California is becoming a theme park like Greece. It produces nothing and tourists cannot afford to pay for the state’s budget. The lotus eaters, as California was once called, are awakening.

Suddenly in our media and politics the people are stupid, full of ingratitude, often racist, the system broken, the Congress bankrupt, all of us undeserving of our one chance in a lifetime state agenda. Yes, the petulant liberal attitude in 12 months went from “We, the People” to “You stupid idiots” — and all because some Democratic congresspeople discovered that the more they went out on the limb on Obama stimulus, health care, cap and trade, higher taxes, bigger government, bailouts and endless deficits, the more they were going to get sawed off in November by the ungrateful people. So naturally instead blame the filibuster, the people, the clingers — anything other than the self-preservation instincts of the political class of your own party.

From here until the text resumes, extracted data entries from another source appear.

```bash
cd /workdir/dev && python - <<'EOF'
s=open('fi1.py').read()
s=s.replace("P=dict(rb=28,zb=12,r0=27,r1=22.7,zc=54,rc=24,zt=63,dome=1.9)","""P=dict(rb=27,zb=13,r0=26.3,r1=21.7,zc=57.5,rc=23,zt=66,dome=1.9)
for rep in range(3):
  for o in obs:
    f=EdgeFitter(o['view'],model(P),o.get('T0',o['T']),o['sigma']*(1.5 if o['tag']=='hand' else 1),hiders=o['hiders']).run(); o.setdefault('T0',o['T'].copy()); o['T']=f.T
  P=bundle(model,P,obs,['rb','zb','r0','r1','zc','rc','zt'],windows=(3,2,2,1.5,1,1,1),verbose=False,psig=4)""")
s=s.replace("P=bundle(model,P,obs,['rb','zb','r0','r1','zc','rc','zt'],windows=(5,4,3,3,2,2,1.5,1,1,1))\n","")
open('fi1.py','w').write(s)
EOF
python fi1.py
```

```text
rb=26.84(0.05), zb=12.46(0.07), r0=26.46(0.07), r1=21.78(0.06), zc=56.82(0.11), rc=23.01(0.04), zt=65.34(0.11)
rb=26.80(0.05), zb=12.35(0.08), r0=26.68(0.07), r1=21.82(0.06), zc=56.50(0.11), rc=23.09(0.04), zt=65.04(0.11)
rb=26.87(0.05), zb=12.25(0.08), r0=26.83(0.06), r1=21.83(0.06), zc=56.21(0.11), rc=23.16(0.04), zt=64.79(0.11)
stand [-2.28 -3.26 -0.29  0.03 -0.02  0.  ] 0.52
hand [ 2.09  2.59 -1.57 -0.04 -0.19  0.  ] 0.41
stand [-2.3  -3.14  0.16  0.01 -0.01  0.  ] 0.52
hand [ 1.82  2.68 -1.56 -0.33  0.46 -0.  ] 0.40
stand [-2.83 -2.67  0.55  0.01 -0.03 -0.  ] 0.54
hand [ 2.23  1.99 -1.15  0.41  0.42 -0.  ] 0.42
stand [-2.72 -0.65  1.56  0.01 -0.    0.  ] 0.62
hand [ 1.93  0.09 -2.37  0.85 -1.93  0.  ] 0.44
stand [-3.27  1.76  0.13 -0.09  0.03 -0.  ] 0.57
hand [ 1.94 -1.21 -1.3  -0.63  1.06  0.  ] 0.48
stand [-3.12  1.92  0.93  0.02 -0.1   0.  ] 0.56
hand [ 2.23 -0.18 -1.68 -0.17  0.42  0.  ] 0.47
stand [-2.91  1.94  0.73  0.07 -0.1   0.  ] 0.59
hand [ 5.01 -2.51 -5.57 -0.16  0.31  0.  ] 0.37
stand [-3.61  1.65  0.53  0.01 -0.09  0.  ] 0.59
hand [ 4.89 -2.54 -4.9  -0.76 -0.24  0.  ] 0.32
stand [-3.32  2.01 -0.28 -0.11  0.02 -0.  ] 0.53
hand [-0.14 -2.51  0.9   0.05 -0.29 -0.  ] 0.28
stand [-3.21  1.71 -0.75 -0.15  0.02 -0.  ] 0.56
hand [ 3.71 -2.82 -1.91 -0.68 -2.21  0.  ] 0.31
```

We will see what happens this fall. It may be our last chance to avoid default. People do survive bankruptcy, even national bankruptcy. Argentina had largest gold reserves in the world in 1939. It was a rich country. That may be our future. The productive class emigrates or hides its money in Switzerland, the hoi polloi riot in the streets. We will see.

Tags: , , ,

5 Responses to “The Greeks forecast the future”

  1. […] the original post: The Greeks forecast the future « A Brief History… tags: accepts, his-parents, house, parents, real-showdown, still-dependent, the-house, […]

  2. I remember a few years back taking a business/vacation trip to Colorado.

    We were there for over a week; part of the time “based” out in Colorado Springs and the other part “based” out of Boulder.

    Prior to the trip I had toyed with the idea of spending a few nights at one of the ski resorts (it was spring btw, low season) but bailed out when I found out that the resort was required to charge us a separate room tax/fee which had been put into place to fund the airport (which I wasn’t utilizing) that serviced the rich and powerful during high season.

    (*SMIRK*)

    My point… I often vote with my wallet.

    BILL

  3. doombuggy says:

    Glad to hear your daughter is doing okay.

    The Left/liberal agenda always seemed short sighted to me: you can only plunder the golden egg laying goose so long. I would think more people would see this. Obama himself spent his vaunted community organizer career largely trying to get city workers to do their jobs. I wonder what makes him think he can scale this up to national proportions and keep a semblance of America.

  4. Governments everywhere often lie about their true negative finance conditions, often using accounting tricks to delay the problem – like bad companies the government cook the book. Goldman Sachs and hedge funds know this. So they correctly bet on the default side. They did not create these conditions. This is not to say hedge funds are good guys. In the 1980s when US inflation was at 12% economists said if the government does not have discipline, the market will discipline it in terms of higher and higher interest rates – 30-yr mortgage then was at 15% There is No free lunch. Does it look like history is repeating itself again – including in the US?

  5. “European Union” is an obsolete concept. Try the new “Federation of Vassal States of China”, with growing membership.